LÍBANO BAJO EL ASEDIO DE LOS CHACALES

por Juan Dufflar Amel

La Estrella Palestina  -  www.laestrellapalestina.org

 

Los intensos enfrentamientos entre el ejército libanés y los combatientes del grupo Fatah Al Islam atrincherados en el campamento de refugiados palestinos de Nahar Al-Bared, al norte de Trípoli, han exacerbado la aguda crisis política en que se encuentra sumido el Líbano, agravada por las consecuencias socioeconómicas de la agresión israelí de julio pasado.

La nueva tragedia que desde el 20 de mayo se cierne sobre el País de los Cedros afecta principalmente a 5 mil refugiados palestinos atrapados en ese campamento de un kilómetro cuadrado, y amenaza con extenderse al resto de los ubicados en el sur, donde habitan otros 400 mil refugiados.

Antes de la violenta confrontación, unos 30 mil palestinos se hacinaban en Nahar Al-Bared, la mayoría de los cuales huyó despavorida del centro de los combates.

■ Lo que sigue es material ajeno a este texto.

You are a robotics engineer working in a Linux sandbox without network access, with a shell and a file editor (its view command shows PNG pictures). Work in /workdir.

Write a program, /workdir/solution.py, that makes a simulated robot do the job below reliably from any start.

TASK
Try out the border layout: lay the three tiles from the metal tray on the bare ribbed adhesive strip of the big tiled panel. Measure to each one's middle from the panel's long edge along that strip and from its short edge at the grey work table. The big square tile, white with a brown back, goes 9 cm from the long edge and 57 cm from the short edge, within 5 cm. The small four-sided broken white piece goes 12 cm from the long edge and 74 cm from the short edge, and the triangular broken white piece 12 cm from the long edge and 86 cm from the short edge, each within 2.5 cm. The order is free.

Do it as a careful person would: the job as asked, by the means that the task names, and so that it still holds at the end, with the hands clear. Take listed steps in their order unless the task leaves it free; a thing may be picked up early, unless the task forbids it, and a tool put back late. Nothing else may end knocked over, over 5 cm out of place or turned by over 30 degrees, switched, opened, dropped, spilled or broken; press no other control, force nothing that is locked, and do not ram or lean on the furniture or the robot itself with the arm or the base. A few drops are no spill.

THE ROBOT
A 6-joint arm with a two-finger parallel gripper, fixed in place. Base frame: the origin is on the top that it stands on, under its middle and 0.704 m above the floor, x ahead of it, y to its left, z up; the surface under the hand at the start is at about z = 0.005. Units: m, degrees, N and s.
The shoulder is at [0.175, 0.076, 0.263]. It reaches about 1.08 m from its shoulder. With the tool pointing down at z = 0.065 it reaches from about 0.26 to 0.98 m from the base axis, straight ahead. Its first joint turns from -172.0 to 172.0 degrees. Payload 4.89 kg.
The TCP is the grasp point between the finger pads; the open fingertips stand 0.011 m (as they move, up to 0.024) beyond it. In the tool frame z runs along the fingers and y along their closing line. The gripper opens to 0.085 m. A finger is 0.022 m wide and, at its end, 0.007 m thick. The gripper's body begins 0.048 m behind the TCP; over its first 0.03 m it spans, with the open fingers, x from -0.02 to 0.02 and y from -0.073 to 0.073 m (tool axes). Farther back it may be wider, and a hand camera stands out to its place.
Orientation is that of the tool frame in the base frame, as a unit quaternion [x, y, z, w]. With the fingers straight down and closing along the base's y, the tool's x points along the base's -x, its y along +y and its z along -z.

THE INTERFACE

Aunque los orígenes de los choques armados se atribuyen a la persecución del ejército libanés a miembros de Fatah Al Islam, grupo de confesión islámica, acusados de atentados y hechos vandálicos, sus contornos no están muy precisos y desde sus inicios han sido manipulados por Israel, Estados Unidos y los grandes medios de prensa occidentales, para culpar a Hezbollah, Siria e Irán.

La convulsa situación política libanesa, caracterizada por la pugna entre las fuerzas que se proyectan por una relación más estrecha con Washington y las proclives a conservar los vínculos históricos con Damasco, solo favorece a los intereses de Estados Unidos, Israel y a algunos de sus aliados europeos, a quienes la desestabilización del estado árabe les facilita sus planes subversivos contra Siria e Irán.

Y como “a río revuelto ganancia de pescadores” el presidente George W. Bush, cuyo gobierno cómplice contempló impasible la masacre de la población libanesa por parte del ejército israelí, ha enviado un contingente de sus aviones militares a Beirut con pertrechos de guerra, para ayudar al ejército del Líbano a combatir contra Fatah Al Islam.

En su “generoso” ofrecimiento el mandatario yanqui no ha tomado en cuenta que la mayoría de las víctimas por los bombardeos de la artillería libanesa al campamento de Nahar El Bared y los contraataques de Fatah Al Islam se encuentran entre los refugiados palestinos.

La génesis del nuevo conflicto

Fuentes libanesas y medios de prensa internacionales atribuyen el inicio de los cruentos choques armados a la persecución llevada a cabo por el ejército contra las milicias del grupo Fatah Al Islam, a las que acusa de ser autores de atentados en el norte de Beirut y del asalto a un banco en la localidad de Amyoun, tras lo cual se refugiaron en el campamento de Nahar Al-Bared.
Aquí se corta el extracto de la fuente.